Случились у него уже два момента, когда он почти готов был потерять контроль над собой. Первый — на пустынной дороге из деревни. Он тогда остановил машину и как бы в шутку взял Инну за шею. Как бы… Потому что вдруг почувствовал: если только Инна сейчас испугается, у него уже не хватит сил на то, чтобы разжать руки. И он будет стискивать их у нее на шее все сильнее, даже не думая в те минуты о последствиях. Но Инна не испугалась — наоборот, засмеялась. Как колокольчик. И даже пошутила про труп, сама не ведая, что этим себя и спасла. А второй… Второй был ранней весной посреди сырого, темного леса. Весна на него тогда, что ли, так подействовала? Но вдруг неудержимо потянуло к Инне. И захотелось даже не придушить, а… Только в живых он ее все равно вряд ли бы оставил. Знал ведь себя: вначале, может, и не собирался бы убивать, а потом не удержался бы, впал в раж, и…

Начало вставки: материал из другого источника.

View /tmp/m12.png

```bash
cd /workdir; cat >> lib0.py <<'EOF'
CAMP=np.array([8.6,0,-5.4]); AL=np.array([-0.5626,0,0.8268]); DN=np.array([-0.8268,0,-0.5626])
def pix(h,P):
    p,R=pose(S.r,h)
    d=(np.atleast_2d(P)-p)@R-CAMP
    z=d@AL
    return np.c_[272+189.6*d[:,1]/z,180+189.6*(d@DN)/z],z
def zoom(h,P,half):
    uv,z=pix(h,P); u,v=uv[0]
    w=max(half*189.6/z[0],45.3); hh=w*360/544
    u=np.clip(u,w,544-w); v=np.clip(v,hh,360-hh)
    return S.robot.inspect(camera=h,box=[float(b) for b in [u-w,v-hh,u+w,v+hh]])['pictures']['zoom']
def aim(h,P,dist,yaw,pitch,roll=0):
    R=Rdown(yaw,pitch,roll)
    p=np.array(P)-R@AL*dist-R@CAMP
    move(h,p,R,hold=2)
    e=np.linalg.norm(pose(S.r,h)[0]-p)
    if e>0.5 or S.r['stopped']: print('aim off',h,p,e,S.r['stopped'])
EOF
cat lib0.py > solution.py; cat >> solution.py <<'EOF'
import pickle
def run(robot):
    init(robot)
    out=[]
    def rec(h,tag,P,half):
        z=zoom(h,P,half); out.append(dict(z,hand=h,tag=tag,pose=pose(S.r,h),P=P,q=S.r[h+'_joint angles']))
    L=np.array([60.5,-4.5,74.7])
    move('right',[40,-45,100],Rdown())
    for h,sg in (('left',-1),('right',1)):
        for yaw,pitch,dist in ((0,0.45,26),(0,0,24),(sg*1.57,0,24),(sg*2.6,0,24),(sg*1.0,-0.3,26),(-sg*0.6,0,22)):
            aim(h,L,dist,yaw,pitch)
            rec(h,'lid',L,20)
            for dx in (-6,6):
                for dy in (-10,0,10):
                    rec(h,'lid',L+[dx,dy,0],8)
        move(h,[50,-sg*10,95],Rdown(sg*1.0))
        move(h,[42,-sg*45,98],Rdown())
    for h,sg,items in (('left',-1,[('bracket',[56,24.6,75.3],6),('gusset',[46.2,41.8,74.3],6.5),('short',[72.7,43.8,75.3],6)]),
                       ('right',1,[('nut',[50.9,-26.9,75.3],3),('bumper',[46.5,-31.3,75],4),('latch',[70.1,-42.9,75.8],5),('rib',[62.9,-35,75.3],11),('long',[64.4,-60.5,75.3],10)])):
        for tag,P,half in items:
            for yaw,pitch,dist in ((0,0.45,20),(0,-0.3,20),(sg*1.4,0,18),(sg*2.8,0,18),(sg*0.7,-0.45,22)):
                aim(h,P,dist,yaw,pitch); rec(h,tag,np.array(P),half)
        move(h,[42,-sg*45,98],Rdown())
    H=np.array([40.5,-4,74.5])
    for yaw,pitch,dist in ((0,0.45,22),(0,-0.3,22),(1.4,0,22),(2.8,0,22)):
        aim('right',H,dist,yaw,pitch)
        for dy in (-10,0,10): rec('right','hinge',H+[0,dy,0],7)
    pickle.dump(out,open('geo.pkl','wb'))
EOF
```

Опять это пресловутое «и»! Не раз и не два за прошедший год он лелеял свои мечты об Инне. Представлял себя с ней и так и эдак. А на самом деле, предпочти Инна его волчаре, смог бы он с ней жить? И если смог бы, то как? Запугивая изощренными фантазиями? Или регулярно избивая, как Зеленцов свою Зинку?

Скорее всего, да. Став доступной, Инна наверняка вскоре перестала бы его удовлетворять, и ему пришлось бы получать удовлетворение как-то иначе: через физическую или моральную расправу, через боль. Ее боль. Так чего же он, дурак, тянул до сих пор? Дожидался, пока Инна уедет? Давно бы уже мог с ней покончить и был бы сейчас свободен от мыслей о ней!

Он зло выбросил окурок, продолжая думать об этом.

Петру Иванычу Вадим все-таки попался на глаза, только на следующий день. Тот подкараулил его на лестничной площадке и, без лишних слов втолкнув в квартиру, навешал ему оплеух, как мальчишке. Вадим не сопротивлялся: он любил старика. Лишь спросил, дождавшись конца экзекуции:

— Ну что, полегчало тебе, царь-батюшка?